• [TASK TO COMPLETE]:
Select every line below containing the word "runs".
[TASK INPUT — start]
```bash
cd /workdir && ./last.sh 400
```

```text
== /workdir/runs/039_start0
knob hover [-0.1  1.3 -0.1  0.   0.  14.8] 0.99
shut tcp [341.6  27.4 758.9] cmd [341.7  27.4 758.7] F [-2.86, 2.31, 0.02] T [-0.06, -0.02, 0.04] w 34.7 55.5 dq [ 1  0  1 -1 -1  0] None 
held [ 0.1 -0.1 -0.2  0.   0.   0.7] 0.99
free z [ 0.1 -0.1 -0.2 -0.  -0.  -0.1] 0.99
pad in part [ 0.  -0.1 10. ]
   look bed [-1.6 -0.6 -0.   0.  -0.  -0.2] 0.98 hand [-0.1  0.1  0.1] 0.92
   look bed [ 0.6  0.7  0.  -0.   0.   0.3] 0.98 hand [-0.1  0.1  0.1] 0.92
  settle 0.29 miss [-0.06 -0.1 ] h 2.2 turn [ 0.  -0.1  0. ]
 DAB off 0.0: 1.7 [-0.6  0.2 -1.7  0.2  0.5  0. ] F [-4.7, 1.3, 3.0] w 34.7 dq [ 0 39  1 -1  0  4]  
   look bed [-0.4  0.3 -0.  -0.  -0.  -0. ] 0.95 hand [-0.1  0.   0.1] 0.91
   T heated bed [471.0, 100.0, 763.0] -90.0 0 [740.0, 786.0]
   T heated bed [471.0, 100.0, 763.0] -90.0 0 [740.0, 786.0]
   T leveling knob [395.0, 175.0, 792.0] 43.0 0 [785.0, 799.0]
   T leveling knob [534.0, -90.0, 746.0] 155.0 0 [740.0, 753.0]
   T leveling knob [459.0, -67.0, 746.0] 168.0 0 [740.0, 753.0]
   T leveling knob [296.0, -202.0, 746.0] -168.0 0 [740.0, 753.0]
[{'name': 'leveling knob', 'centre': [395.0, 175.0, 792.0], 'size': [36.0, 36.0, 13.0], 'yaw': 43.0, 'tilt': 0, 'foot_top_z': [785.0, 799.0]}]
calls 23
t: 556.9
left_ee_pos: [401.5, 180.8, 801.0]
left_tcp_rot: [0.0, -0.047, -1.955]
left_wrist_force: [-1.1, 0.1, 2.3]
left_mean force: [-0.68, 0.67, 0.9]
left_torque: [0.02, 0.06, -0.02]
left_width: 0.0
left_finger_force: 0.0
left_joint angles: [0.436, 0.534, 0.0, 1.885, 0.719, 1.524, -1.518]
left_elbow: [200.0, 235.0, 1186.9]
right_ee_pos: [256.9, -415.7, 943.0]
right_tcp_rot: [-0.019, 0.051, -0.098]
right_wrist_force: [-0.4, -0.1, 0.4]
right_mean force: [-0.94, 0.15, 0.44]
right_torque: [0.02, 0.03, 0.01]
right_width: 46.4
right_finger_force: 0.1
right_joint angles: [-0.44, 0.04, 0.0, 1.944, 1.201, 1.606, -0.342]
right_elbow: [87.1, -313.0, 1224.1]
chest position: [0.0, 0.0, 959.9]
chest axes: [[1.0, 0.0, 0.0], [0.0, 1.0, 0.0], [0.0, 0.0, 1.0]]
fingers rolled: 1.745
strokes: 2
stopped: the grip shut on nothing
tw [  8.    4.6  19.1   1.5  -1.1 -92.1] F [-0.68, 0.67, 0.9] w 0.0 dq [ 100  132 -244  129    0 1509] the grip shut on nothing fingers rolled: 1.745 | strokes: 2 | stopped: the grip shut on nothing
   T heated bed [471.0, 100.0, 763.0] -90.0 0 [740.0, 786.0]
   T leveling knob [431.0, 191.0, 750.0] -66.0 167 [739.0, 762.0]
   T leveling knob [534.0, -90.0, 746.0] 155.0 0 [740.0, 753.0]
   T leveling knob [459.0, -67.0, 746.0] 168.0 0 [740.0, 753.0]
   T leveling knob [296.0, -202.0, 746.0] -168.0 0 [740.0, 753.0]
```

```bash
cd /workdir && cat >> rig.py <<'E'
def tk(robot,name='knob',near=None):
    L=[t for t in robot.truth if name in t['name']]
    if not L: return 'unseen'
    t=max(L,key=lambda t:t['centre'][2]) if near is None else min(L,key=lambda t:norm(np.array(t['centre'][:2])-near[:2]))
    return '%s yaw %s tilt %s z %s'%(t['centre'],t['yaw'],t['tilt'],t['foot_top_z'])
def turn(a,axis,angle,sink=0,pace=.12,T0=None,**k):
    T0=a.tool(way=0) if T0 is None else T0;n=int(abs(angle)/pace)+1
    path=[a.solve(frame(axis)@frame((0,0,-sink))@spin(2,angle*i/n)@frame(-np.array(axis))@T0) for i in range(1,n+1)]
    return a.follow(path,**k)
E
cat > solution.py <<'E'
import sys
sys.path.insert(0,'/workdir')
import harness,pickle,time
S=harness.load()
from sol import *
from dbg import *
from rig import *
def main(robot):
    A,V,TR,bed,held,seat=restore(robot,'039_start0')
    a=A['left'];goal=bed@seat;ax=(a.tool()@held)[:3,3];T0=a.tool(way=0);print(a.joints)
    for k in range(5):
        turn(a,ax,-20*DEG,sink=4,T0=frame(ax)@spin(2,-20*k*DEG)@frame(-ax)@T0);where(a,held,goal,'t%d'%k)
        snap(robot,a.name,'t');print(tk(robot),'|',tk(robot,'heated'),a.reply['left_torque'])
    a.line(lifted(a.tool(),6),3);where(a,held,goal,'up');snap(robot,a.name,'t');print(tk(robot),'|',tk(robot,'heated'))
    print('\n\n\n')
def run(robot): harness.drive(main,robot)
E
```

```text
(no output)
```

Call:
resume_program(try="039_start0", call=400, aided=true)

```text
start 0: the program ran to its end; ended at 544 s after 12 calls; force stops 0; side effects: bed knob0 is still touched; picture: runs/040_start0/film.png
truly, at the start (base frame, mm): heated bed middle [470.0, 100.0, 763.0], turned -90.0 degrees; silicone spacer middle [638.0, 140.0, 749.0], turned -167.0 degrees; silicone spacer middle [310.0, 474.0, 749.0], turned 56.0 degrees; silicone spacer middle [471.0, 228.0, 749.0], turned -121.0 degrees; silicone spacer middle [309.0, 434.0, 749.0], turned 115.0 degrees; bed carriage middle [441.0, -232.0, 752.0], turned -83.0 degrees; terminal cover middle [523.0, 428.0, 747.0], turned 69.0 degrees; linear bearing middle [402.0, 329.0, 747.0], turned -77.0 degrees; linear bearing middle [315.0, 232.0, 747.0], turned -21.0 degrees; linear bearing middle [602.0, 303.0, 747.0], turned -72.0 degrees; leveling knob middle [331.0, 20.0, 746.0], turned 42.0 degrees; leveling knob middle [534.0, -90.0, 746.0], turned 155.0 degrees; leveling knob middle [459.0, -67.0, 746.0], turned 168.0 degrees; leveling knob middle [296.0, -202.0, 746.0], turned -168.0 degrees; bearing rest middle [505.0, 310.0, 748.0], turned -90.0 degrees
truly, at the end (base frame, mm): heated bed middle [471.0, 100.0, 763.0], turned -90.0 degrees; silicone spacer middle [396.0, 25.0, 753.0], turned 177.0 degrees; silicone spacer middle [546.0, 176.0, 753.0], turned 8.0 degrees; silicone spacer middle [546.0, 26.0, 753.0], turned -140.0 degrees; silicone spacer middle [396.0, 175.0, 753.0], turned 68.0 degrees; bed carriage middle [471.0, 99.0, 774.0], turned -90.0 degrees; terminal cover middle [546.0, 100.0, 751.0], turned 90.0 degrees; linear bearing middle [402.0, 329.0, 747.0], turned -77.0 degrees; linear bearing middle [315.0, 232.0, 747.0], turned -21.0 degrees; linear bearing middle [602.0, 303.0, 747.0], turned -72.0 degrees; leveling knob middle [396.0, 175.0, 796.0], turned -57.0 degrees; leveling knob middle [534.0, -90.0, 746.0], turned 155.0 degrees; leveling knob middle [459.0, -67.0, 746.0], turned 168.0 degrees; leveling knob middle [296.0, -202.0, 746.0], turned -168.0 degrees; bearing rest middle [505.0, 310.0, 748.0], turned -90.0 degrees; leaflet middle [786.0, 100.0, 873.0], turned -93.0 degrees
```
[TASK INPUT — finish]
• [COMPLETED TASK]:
== /workdir/runs/039_start0
start 0: the program ran to its end; ended at 544 s after 12 calls; force stops 0; side effects: bed knob0 is still touched; picture: runs/040_start0/film.png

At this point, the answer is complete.